Bereits Anfang des Jahres sorgte der australische Virologe Professor Dr. Julian Gold vom Albion Centre in Sydney mit der These für Aufsehen, dass HIV-Patienten vor einer Erkrankung an MS geschützt sind, und zwar höchstwahrscheinlich durch die antiretrovirale Kombitherapie (lesen Sie dazu HIV-Therapeutika: HAART gegen Multiple Sklerose? PZ 05/2014). Jetzt legen er und vier Kollegen im »Journal of Neurology, Neurosurgery & Psychiatry« Daten vor, die diese Theorie untermauern (doi: 10.1136/jnnp-2014-307932).
Die Autoren werteten Daten des britischen Gesundheitssystems von mehr als 21.000 HIV-Infizierten und knapp 5,3 Millionen Kontrollpersonen aus, die zwischen 1999 und 2011 in britischen Krankenhäusern behandelt wurden. Um Verzerrungen auszuschließen, stratifizierten sie die Teilnehmer unter anderem nach Alter, Geschlecht und sozioökonomischem Status. Das relative Risiko, als HIV-Patient an MS zu erkranken, betrug im Vergleich zu Nicht-HIV-Infizierten 0,38. Das entspricht einem protektiven Effekt von 62 Prozent. Das relative Risiko sank dabei umso stärker, je mehr Zeit nach einem positiven HIV-Test verstrich.

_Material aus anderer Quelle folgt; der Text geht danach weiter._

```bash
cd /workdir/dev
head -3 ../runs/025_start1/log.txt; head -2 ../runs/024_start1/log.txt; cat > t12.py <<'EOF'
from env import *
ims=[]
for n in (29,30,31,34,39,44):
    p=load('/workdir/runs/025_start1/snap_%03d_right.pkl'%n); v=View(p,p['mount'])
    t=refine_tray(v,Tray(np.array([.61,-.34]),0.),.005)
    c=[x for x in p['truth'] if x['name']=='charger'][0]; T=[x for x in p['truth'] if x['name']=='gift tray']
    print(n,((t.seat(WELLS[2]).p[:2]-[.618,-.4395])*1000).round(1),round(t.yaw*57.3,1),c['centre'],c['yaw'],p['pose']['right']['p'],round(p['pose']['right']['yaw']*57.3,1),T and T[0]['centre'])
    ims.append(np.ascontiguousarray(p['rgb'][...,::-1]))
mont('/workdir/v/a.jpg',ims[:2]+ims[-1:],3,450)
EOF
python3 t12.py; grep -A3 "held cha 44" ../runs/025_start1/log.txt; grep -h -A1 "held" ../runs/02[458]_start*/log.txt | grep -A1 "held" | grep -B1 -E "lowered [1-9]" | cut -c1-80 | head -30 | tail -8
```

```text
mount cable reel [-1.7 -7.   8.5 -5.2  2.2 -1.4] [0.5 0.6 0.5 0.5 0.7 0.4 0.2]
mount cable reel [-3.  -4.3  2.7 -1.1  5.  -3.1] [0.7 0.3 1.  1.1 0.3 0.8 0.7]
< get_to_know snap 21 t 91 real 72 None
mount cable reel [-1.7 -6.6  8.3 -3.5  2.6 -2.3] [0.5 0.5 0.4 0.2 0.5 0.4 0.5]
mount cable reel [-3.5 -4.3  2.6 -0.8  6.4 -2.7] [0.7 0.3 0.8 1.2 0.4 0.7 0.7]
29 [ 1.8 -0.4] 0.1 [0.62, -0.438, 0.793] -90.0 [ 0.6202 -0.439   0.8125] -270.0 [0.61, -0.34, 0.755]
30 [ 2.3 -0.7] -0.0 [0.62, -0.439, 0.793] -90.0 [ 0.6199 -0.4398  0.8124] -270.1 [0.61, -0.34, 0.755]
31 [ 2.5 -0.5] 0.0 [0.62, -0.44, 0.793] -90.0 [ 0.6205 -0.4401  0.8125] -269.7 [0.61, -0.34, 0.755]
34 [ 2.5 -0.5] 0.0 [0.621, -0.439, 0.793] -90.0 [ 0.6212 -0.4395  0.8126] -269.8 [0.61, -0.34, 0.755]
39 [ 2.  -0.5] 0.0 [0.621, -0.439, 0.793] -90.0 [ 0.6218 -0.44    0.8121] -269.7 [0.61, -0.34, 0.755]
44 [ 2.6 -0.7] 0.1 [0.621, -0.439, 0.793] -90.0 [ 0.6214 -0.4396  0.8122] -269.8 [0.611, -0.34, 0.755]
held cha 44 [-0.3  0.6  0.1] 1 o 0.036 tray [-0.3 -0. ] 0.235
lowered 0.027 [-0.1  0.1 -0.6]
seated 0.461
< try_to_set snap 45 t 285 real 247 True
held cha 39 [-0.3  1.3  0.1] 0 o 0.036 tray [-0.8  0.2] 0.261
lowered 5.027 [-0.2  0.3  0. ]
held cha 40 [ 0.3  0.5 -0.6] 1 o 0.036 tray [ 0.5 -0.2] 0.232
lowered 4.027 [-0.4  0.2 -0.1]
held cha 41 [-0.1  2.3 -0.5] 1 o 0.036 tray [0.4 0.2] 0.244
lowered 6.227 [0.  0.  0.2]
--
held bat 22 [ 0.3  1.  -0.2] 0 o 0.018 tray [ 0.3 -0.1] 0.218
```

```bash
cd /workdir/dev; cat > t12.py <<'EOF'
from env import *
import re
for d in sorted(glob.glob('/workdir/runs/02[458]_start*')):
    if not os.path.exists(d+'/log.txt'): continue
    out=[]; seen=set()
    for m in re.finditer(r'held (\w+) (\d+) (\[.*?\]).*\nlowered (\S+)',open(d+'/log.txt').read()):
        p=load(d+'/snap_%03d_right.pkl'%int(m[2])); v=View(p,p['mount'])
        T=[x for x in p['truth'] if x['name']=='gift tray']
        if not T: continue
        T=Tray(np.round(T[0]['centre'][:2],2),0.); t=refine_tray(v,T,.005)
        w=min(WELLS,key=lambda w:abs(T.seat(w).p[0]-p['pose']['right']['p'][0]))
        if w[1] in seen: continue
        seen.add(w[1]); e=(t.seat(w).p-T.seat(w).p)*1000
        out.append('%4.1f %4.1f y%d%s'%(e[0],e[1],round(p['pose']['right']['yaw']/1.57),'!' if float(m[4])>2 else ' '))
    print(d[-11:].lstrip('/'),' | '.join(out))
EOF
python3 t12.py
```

Als Erklärung für dieses Phänomen vermuten sie, dass mit zunehmender Zeitspanne nach Feststellung der HIV-Infektion die Wahrscheinlichkeit steigt, dass der Patient entsprechende Medikamente erhält. Sie glauben, dass nicht die HIV-Infektion selbst, sondern vielmehr die antiretrovirale Therapie (ART) vor MS schützt. Ihrer Theorie nach spielen humane endogene Retroviren (HER), genetische Überbleibsel lange zurückliegender Virusinfektionen, eine Rolle in der Pathogenese der MS. Mit der ART gegen HIV behandele man quasi aus Versehen die HER gleich mit und verhindere so die MS-Progression.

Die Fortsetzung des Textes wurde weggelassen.